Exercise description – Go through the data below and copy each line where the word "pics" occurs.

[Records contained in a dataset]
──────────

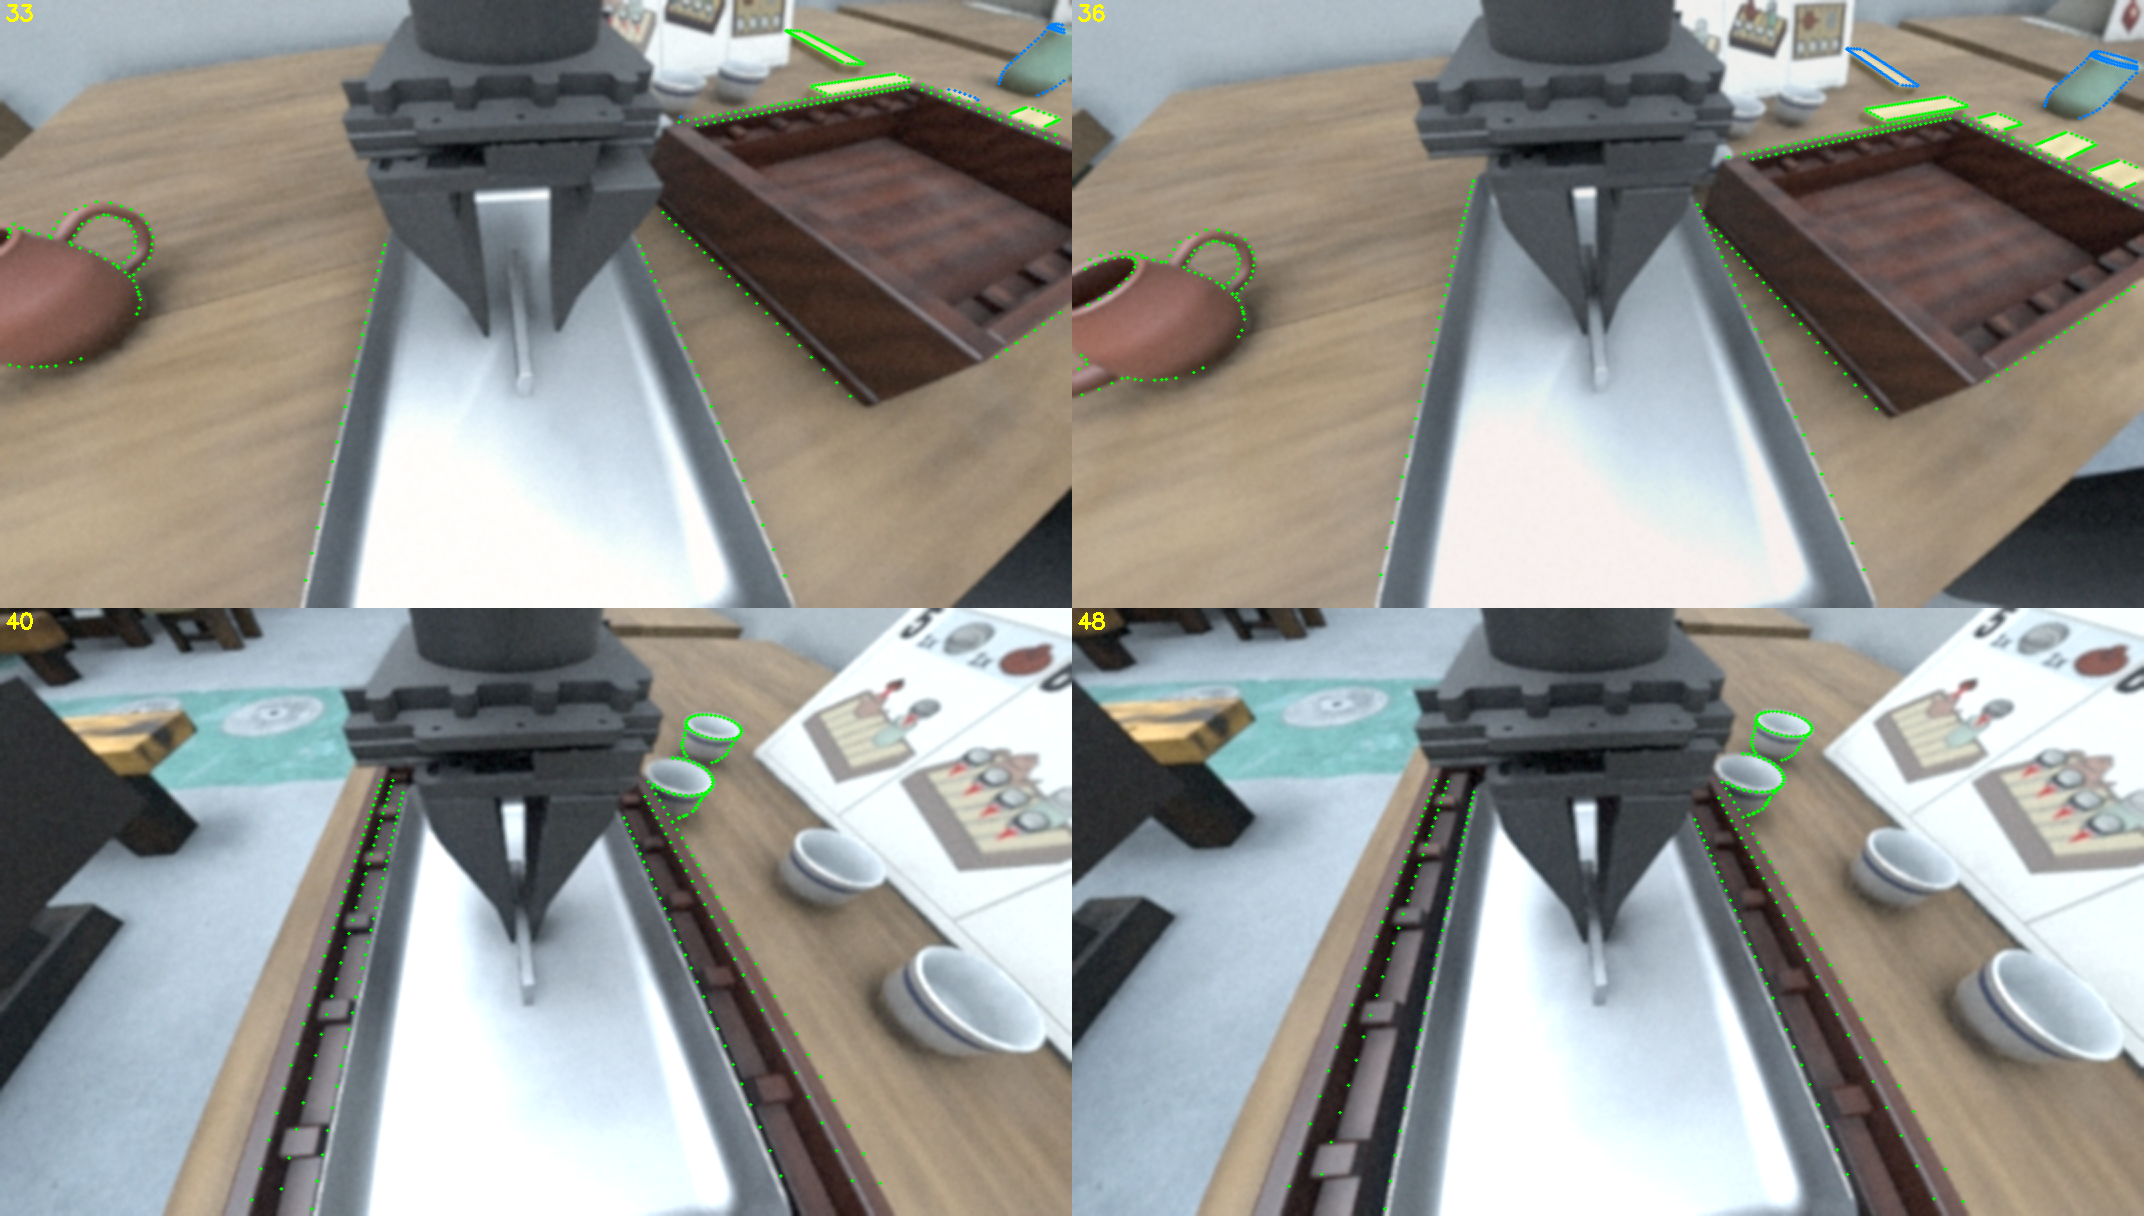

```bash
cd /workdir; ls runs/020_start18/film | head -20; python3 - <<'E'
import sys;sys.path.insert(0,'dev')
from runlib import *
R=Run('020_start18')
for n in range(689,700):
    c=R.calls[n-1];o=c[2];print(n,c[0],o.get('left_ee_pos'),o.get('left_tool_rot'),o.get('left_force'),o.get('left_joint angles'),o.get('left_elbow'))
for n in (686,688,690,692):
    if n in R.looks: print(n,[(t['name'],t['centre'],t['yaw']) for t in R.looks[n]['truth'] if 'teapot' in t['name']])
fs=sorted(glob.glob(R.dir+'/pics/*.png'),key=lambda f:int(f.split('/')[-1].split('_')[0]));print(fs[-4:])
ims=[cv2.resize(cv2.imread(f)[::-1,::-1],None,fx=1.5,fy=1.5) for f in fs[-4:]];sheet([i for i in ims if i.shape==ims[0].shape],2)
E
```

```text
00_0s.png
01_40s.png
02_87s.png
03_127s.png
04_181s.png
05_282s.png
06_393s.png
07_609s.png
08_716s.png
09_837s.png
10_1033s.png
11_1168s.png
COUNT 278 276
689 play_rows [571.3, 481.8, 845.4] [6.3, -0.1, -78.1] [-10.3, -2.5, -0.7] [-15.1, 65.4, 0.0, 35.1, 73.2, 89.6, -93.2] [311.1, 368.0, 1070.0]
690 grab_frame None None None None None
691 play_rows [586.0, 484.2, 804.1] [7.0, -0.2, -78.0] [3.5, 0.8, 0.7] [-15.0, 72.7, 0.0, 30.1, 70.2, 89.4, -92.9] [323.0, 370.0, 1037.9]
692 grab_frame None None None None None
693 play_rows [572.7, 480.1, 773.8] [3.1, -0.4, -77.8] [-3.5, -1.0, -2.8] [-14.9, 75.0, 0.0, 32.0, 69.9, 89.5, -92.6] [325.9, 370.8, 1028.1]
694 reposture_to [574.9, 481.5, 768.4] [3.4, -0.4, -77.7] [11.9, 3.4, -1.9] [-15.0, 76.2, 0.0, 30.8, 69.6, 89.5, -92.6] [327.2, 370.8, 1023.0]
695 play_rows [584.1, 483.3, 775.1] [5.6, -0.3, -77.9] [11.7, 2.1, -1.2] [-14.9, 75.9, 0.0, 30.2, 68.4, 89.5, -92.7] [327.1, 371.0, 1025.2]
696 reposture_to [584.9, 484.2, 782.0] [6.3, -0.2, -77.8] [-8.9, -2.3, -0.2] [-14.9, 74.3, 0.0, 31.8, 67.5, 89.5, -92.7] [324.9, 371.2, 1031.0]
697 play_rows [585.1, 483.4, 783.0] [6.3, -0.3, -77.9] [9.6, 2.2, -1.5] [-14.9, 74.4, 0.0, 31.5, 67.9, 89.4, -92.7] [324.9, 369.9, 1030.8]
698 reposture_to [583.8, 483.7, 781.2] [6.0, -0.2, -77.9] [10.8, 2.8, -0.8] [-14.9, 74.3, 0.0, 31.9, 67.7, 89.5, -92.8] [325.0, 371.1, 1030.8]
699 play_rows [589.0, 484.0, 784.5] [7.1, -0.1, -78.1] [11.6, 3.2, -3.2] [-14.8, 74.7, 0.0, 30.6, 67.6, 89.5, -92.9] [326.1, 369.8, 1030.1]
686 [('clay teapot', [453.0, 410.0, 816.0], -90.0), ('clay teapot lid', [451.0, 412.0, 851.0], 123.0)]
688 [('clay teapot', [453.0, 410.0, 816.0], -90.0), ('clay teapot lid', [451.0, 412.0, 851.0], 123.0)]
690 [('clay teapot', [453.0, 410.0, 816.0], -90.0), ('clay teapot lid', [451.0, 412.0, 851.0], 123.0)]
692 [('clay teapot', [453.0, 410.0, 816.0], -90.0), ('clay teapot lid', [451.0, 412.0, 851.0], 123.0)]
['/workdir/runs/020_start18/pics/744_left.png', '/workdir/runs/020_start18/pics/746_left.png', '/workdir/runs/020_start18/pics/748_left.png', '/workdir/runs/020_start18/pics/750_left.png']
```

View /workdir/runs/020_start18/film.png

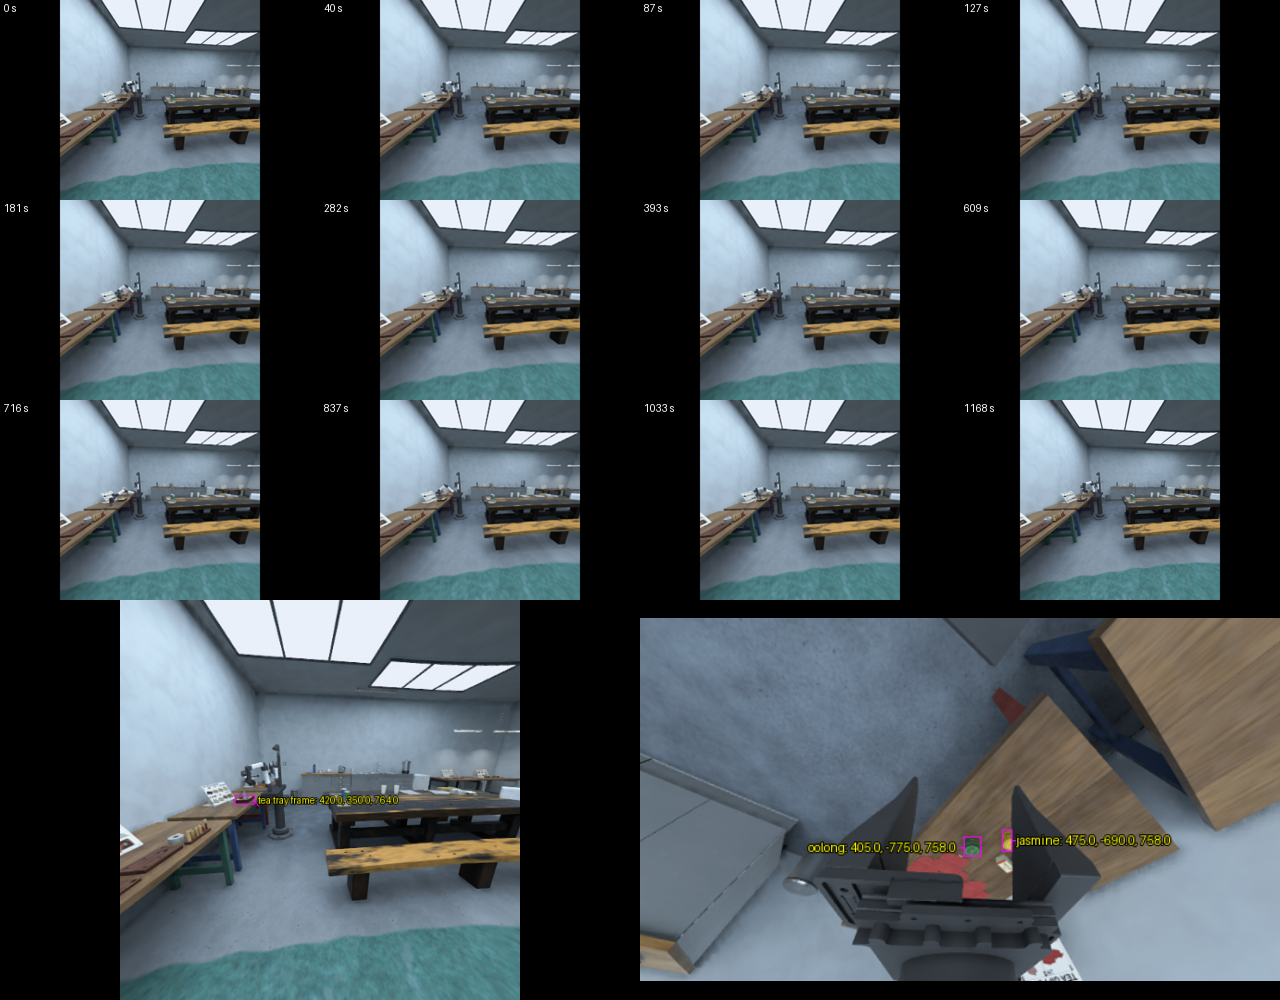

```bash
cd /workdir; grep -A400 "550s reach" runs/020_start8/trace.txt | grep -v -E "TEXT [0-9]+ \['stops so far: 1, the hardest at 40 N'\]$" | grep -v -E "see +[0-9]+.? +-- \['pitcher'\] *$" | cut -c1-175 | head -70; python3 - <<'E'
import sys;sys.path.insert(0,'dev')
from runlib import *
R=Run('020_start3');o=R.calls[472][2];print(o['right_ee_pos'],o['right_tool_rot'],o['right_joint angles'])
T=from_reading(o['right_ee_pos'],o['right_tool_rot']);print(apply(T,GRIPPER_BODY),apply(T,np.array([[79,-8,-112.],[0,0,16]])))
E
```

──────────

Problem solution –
fs=sorted(glob.glob(R.dir+'/pics/*.png'),key=lambda f:int(f.split('/')[-1].split('_')[0]));print(fs[-4:])
['/workdir/runs/020_start18/pics/744_left.png', '/workdir/runs/020_start18/pics/746_left.png', '/workdir/runs/020_start18/pics/748_left.png', '/workdir/runs/020_start18/pics/750_left.png']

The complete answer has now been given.